It sure doesn't read like TOR was compromised. It was the Gmail account DPR left when first advertising SR on a shrooms site. The FBI (if they aren't just covering for the NSA) do seem to have caught DPR through old fashioned sleuth work. Yes, they managed to copy a server but they still couldn't get the names out of it, only link the messages and transaction dates to other events they tracked down to DPR after tentatively identifying him using Gmail, Google+ and LinkedIn. Ouch.
I find myself ambivalent to Silk Road actions when I think of the losses to over 30 million American home owners of their homes to outside factors that they had no control over. That those involved in attacking the U.S.Economy got less regulation, and squandered, then profited from it. I believe the "Robo Singers" should be in prison, with restituion for damages caused. And yet, they walk more free than everyone else.

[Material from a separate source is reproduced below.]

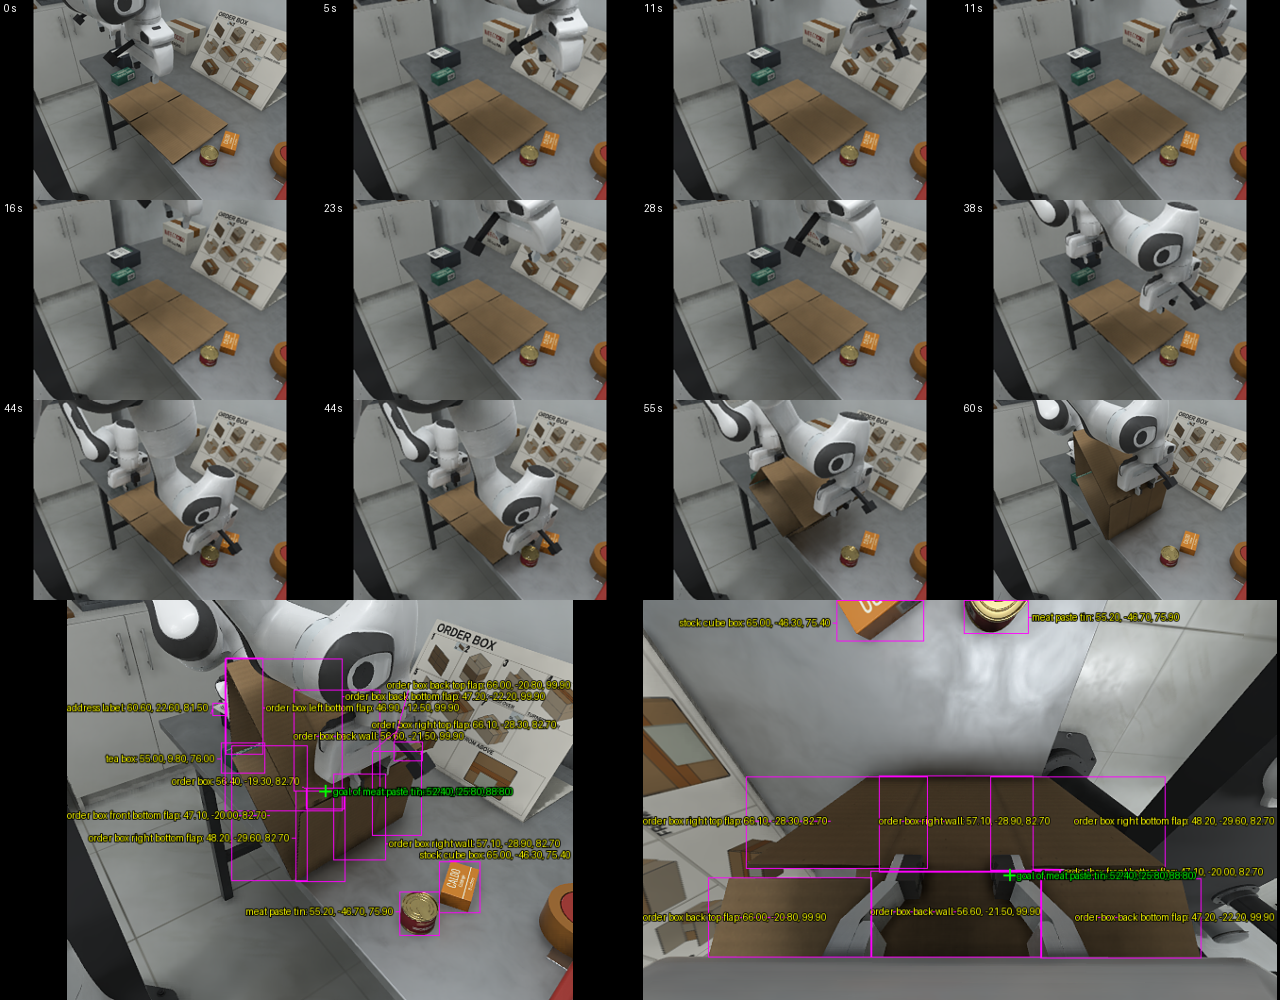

Every incoming (or, I guess, in the case of Canada, outgoing) mail parcel goes through an x-ray (I'm not saying they actually pay a lot of attention to each one; it's kind of luck-of-the-draw.) If the inspector sees a package containing a bunch of plastic cards and something that looks like a passport, they are naturally going to wonder what that's doing being sent via international mail. It's not as if you can accidentally leave your passport at home when leaving the country.
Because customs facilities are on international borders, they don't need anything but the barest suspicion to take a peek in your package, certainly not a warrant.
But yeah, hosting SR in SanFran was not very bright. Of course, given that what he was doing would get him arrested in pretty much every country in the land, there's not really any good location for the servers. Even in Russia, you would have needed some pretty good underworld connections to keep those servers out of govt. hands.
An interesting side point that comes out of all this is that services like Silk Road wouldn't exist if there wasn't a market for them.
I'm about as far from Libertarian as you can get, but one thing I do think they have right is the idea that the "war on drugs" should be stopped. It can't be won, that has been proven. Every single defense that's put up to stop drug trafficking is worked around shortly after it comes on the scene. Drug cartels basically run large parts of Mexico and Central America. US citizens get tossed in prison for drug use and sales, which basically turns them into a wasted resource (good luck getting a normal job with a prison record) and this ends up costing more in the long run.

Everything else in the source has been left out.